Boo-fucking-hoo. I can't fathom how $62.8M is a disapointing number.

I always wait for DVD on pixar movies anyways.

Everyone I know who saw the movie, loved it.

I'm looking forward to Monster House - tix are only $5 to see it early this Sunday at the Film Festival!

"I am the NIGHTRIDER"-Mad Max

I look into the future and I see
Road Warrior
The so called war for oil is but a scratch on the surface

Um, maybe it's because it's being marketed as a kids' movie, but it's full of all this faux nostalgia BS about old cars and small towns and Route 66 that means precisely dick to kids? So it's BORING to most kids, and most adults don't go to the theater to see animated movies because it's much more pleasant to see them at home without the hordes of bored kids.
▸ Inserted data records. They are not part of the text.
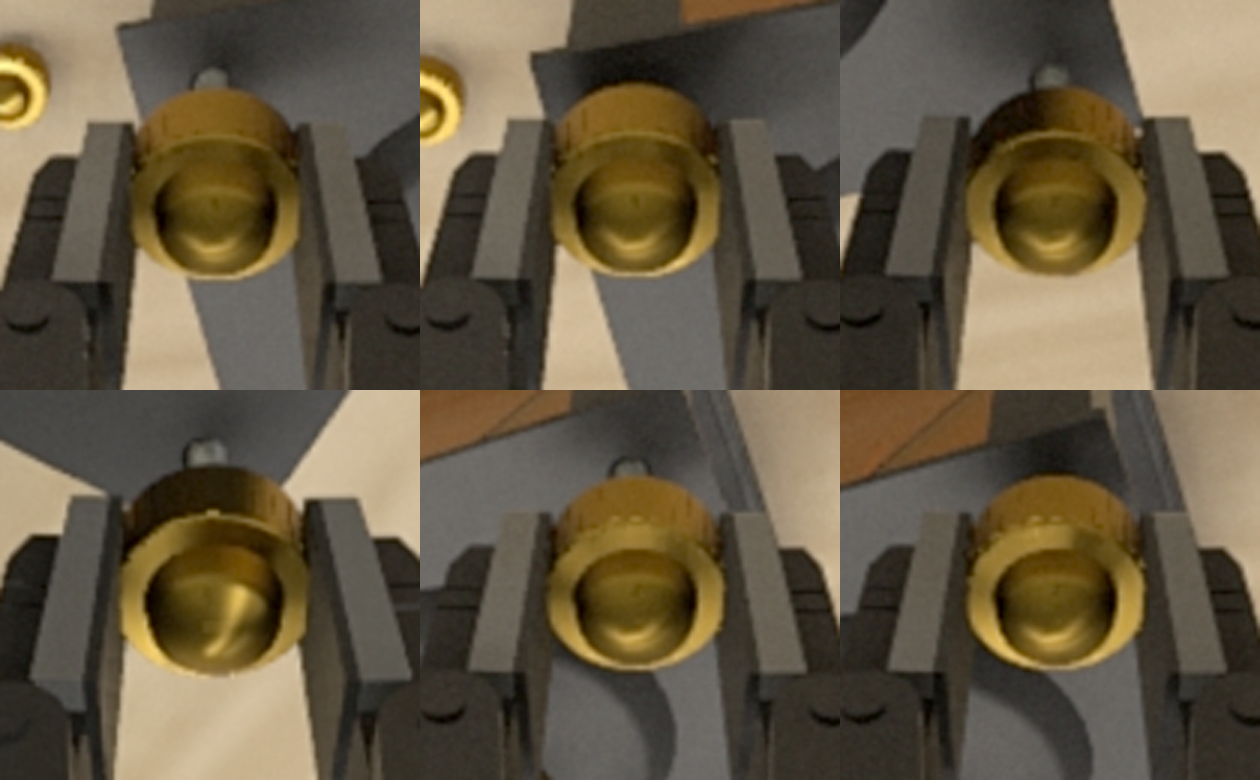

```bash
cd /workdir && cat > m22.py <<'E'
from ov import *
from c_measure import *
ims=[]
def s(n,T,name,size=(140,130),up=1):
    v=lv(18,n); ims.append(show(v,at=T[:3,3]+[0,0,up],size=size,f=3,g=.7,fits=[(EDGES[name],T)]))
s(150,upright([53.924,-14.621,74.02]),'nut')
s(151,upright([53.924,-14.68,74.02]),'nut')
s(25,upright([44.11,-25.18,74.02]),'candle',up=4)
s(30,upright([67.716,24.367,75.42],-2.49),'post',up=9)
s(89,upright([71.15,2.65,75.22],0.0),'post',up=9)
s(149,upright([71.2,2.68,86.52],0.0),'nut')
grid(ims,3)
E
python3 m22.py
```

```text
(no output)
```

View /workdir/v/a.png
Or maybe it's some deep-seated geopolitical philosophical thing.

Um, OK.

yes, cars was an abysmal failure. you can't find the toy cars at any stores... because nobody wants them and the stores wisely decided to stop stocking them and leave the shelves empty so everyone has a place to set their drink while they shop. and biggest openings don't mean jackshit if they aren't bigger than the predicted $big# some pencil pusher crams up the wall street ticker hole. and you're all a bunch of cynical bores for bitching about knicking old plots... talent borrows / genius steals. leave us alone and go watch south park reruns.